No they aren't placing all their chips on WinUI3, only those that never went through all reboots since Windows 8, believe that.

WPF got taken out of legacy mode at BUILD 2024, exactly because hardly anyone outside Redmond cares about WinUI 3.

Anyone that has been long enough around, has seen ASP.NET MVC 5, ASP.NET Core MVC (not compatible with MVC 5 predecessor), Razor Pages, Minimal APIs, Blazor,...

So it is a mess doing consulting and depending on what .NET version the customer team is allowed to use, and existing code, what gets to be used by that portfolio.

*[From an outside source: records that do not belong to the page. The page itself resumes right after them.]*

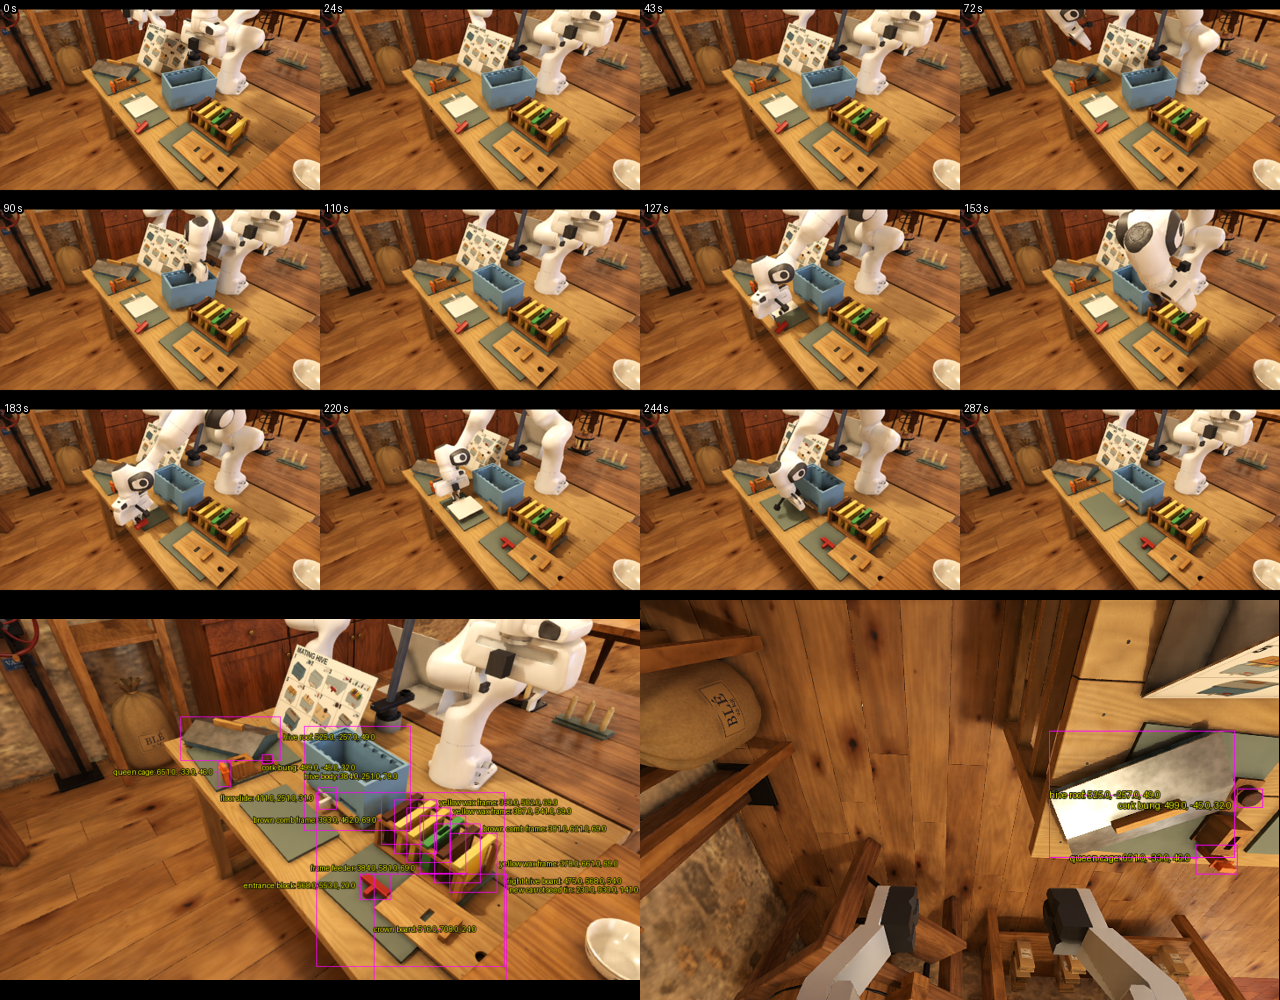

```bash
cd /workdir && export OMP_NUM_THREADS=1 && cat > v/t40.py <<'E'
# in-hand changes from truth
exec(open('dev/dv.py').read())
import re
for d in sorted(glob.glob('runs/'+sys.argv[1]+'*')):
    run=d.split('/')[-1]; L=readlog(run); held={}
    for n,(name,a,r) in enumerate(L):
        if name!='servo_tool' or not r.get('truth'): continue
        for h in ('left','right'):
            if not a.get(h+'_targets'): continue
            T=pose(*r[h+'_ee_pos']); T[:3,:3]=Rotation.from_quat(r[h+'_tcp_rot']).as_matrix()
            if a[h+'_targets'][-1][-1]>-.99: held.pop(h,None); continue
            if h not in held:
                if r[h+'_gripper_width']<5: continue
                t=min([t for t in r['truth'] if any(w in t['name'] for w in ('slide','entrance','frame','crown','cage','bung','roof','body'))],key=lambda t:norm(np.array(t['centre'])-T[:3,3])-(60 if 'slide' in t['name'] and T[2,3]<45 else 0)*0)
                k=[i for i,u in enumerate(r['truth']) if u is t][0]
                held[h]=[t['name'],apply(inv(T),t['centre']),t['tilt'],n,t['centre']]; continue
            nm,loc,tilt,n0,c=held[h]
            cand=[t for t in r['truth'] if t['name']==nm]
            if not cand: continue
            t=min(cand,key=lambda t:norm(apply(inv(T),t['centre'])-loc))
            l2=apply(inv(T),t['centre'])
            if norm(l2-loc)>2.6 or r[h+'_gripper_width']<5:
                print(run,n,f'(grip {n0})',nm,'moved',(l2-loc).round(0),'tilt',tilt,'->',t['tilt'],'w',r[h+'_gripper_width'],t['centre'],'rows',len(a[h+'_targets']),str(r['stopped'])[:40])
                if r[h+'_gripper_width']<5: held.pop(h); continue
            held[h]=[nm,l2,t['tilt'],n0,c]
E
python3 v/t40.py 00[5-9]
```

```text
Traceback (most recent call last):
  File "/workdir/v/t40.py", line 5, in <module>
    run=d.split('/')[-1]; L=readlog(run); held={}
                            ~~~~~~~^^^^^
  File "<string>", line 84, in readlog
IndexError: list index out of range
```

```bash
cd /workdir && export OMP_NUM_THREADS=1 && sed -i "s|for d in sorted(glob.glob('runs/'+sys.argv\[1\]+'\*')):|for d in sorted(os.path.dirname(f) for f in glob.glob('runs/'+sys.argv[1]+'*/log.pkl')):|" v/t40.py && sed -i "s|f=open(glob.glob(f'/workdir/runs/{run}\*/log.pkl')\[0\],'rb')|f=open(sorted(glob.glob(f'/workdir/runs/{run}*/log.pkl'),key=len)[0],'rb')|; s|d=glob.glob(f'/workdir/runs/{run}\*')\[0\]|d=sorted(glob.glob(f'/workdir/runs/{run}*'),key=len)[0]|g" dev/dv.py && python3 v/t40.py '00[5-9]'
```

Minimal APIs have been designed to bring in Python and JavaScript developers into .NET, which many of us see as not working at all, while having created the need now everyone creates their own controllers infractruture, as means to tame having minimal APIs all over the place, there are even MVVM like frameworks now for that purpose.

Blazor is really only usable as path forward for those still stuck in WebForms, due to the similar approach to do Web UIs, and to .NET shops without frontend teams.

In the age of distributed computing with microservices and frontend teams, it is a hard sell to make them adopt Blazor and learn C#, instead of React, Angular, Vue.

At least they have adopted TypeScript, the next language that Anders Hejlsberg decided to focus on.

Aspire is something that has been pivoted, now they try to sell it as Microsoft's Pulumi, but everyone has to write the orchestration code in C#, thus only relevant to .NET shops.

Maddy Montaquila has said in a few .NET podcast interviews that they are trying to use Aspire as means to sell .NET to UNIX shops, given the low adoption numbers outside the traditional Microsoft shops, even after almost a decade being open source.